Intervention de Daniel Raoul

Commission des affaires européennes — Réunion du 9 février 2017 à 8h30
Institutions européennes — Simplification du droit européen : rapport d'information proposition de résolution européenne et avis politique de mm. jean bizet pascal allizard philippe bonnecarrère michel delebarre jean-paul emorine claude kern didier marie daniel raoul et simon sutour

Photo de Daniel RaoulDaniel Raoul :

Je retiens essentiellement deux enseignements du travail mené avec Pascal Allizard sur le processus normatif européen, l'un assez classique, l'autre plus original ; ce fut une découverte pour moi.

Le premier enseignement est qu'à l'initiative de la Commission Juncker, des efforts sont déployés pour que l'Europe intervienne là où on l'attend et ne complique pas les choses là où on ne l'attend pas, c'est-à-dire pour décider au plus près des réalités et des besoins. Je n'insisterai pas sur les exemples tels que le volume des cuves de toilettes et la taille des bananes. C'est le fameux « mieux légiférer » européen, qui a donné lieu en avril 2016 à un accord entre les trois grandes institutions bruxelloises. Cela n'a pas empêché des ratés comme le récent projet de directive sur les armes à feu, mais je retiens toutefois deux points qui nous donnent espoir : tout d'abord, ce « mieux légiférer » s'applique aussi au passé ; nous l'avions évoqué lors d'une réunion précédente de notre commission. Il concerne le stock de propositions de la Commission dans lequel un grand ménage a été fait depuis deux ans et s'applique au stock de réglementations européennes inutiles ou trop complexes qui sont passées au crible de la plateforme REFIT, rénovée l'an dernier. Notre commission se souvient du texte sur le plomb dans le cristal ou du projet de directive stupide qui interdisait tout simplement l'utilisation des scanners et des IRM, car on était en présence d'un champ électromagnétique.

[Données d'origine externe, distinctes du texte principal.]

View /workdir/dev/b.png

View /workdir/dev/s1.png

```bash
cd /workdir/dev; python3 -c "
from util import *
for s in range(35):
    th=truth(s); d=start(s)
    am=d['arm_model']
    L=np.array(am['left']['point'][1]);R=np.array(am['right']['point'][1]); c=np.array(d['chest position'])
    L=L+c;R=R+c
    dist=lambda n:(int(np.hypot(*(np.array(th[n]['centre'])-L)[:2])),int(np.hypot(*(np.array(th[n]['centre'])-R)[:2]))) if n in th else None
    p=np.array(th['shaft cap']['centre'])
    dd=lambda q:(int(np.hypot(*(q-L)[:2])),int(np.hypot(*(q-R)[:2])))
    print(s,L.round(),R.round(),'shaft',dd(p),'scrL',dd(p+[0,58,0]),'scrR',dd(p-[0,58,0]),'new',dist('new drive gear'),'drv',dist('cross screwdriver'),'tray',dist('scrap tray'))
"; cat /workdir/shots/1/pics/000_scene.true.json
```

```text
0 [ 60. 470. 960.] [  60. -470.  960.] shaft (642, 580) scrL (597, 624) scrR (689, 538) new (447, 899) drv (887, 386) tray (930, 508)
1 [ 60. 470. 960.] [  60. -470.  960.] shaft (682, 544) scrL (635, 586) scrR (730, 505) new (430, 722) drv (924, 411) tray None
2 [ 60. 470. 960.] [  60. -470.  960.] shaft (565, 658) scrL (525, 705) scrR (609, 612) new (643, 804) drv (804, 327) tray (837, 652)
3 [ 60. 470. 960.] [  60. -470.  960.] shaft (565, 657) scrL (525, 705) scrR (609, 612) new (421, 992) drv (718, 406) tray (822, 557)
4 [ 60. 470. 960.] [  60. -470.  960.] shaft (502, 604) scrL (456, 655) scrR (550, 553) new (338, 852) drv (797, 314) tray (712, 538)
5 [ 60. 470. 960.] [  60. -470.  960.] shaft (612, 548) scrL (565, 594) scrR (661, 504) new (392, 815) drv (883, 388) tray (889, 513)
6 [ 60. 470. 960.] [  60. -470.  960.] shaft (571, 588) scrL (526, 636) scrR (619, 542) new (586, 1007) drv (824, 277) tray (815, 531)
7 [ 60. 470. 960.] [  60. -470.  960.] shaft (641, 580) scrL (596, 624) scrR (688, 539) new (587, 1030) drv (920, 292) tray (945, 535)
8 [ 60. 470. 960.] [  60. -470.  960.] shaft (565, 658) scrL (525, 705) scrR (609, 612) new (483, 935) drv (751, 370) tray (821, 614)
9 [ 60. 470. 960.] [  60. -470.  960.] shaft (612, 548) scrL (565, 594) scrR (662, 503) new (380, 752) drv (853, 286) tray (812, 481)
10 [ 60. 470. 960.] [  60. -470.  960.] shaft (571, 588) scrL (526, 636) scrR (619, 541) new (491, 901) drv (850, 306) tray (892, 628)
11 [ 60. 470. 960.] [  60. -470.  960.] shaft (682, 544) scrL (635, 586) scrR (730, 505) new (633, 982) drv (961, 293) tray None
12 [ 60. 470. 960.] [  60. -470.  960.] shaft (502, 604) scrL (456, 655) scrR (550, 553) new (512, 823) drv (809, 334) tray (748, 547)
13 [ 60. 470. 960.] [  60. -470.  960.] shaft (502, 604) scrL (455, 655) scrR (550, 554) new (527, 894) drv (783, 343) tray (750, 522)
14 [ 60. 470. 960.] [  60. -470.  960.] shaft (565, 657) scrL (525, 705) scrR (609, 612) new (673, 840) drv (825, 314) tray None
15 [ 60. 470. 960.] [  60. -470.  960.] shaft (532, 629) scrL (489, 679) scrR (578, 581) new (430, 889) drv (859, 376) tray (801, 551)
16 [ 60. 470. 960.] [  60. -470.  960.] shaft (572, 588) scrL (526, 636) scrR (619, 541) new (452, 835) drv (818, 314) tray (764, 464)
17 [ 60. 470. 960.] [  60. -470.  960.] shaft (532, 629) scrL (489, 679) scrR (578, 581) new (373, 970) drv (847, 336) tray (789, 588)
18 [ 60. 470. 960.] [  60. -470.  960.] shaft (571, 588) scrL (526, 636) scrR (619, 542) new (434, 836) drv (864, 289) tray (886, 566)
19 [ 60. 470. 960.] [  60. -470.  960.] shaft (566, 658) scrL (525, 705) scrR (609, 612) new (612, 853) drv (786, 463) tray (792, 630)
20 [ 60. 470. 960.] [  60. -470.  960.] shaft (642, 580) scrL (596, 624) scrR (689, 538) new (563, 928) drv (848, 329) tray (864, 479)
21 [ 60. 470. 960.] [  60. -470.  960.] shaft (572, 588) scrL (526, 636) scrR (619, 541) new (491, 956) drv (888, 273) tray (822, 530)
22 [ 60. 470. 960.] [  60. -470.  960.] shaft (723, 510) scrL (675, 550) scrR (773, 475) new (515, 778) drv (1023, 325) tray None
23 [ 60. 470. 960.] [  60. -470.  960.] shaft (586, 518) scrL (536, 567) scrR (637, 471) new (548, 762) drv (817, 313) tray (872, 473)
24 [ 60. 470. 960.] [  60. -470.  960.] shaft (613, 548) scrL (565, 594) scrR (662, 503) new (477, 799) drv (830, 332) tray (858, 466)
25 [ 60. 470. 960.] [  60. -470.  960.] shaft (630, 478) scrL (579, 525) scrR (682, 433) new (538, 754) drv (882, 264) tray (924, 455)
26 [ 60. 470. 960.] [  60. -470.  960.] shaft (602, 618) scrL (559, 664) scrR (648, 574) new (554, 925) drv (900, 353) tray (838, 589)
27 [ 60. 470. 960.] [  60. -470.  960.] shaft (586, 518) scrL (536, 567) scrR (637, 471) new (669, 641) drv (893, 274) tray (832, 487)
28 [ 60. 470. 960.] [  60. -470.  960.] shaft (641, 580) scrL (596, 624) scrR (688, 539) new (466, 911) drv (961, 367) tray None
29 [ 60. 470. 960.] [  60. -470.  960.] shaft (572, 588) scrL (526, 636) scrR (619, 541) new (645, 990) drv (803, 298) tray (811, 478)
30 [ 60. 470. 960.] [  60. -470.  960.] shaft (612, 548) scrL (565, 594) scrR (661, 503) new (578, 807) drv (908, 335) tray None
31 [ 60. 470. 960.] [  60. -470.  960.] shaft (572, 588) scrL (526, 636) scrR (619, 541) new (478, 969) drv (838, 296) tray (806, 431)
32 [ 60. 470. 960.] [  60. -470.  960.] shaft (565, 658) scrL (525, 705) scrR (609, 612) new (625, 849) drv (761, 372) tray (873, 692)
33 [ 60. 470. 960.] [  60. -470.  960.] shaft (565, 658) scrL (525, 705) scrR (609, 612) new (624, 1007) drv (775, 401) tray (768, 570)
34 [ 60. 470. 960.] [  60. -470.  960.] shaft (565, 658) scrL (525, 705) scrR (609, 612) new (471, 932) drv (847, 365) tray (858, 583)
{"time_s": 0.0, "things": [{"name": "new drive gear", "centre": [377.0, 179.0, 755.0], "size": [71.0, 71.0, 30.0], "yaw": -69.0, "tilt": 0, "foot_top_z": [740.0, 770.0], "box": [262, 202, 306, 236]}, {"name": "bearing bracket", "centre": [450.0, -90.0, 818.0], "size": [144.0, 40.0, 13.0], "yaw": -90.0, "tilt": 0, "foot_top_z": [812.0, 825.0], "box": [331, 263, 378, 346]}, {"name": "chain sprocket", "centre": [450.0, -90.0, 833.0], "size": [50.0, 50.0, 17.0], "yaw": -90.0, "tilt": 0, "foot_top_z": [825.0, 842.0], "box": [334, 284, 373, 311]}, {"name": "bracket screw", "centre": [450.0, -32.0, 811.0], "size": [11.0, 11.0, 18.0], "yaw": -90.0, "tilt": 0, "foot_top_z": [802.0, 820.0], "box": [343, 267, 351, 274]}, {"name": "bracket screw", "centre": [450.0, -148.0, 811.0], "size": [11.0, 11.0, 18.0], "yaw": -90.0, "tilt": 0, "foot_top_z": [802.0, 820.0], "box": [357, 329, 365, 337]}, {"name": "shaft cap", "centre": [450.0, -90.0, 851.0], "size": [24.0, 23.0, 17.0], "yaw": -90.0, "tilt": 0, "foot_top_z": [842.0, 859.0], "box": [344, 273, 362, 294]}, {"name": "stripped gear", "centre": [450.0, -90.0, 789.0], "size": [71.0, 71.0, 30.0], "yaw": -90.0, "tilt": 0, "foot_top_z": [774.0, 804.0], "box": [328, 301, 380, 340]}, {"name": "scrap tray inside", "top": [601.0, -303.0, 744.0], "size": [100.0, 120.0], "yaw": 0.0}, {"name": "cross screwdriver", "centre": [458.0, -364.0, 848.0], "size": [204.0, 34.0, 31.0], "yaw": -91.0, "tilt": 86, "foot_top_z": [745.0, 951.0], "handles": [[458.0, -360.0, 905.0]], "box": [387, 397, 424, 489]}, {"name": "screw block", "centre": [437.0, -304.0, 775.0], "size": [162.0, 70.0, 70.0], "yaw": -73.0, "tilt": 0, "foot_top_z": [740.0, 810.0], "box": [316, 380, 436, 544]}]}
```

Ensuite, ce « mieux légiférer » ne semble pas être une simple réforme de processus administratif, mais procède d'une véritable volonté politique portée en particulier par le premier vice-président de la Commission, M. Timmermans. Il est en effet urgent de rendre plus efficace le processus normatif européen vis-à-vis des citoyens. Nous n'avons plus le temps de modifier les traités, personne n'envisage d'en écrire un nouveau, tout cela doit donc être engagé dans le cadre institutionnel existant. Nous sommes d'avis que le « mieux légiférer » combiné au meilleur respect du principe de subsidiarité et de proportionnalité posé par le traité de Lisbonne peut donner des résultats. Cela se fera notamment si la nouvelle procédure d'études d'impact inclut davantage les PME, qui sont les grandes exclues des processus de normalisation, notamment en étendant la pratique des tests PME ; si ces études s'appliquent aux actes délégués et aux actes d'exécution, qui en ont souvent le plus besoin ; si les évaluations ex post sont vraiment pratiquées ; si nos administrations nationales jouent le jeu. Or à ce jour, alors qu'on parle de « mieux légiférer » à Bruxelles et de « choc de simplification » à Paris, il serait souhaitable que les deux initiatives s'articulent.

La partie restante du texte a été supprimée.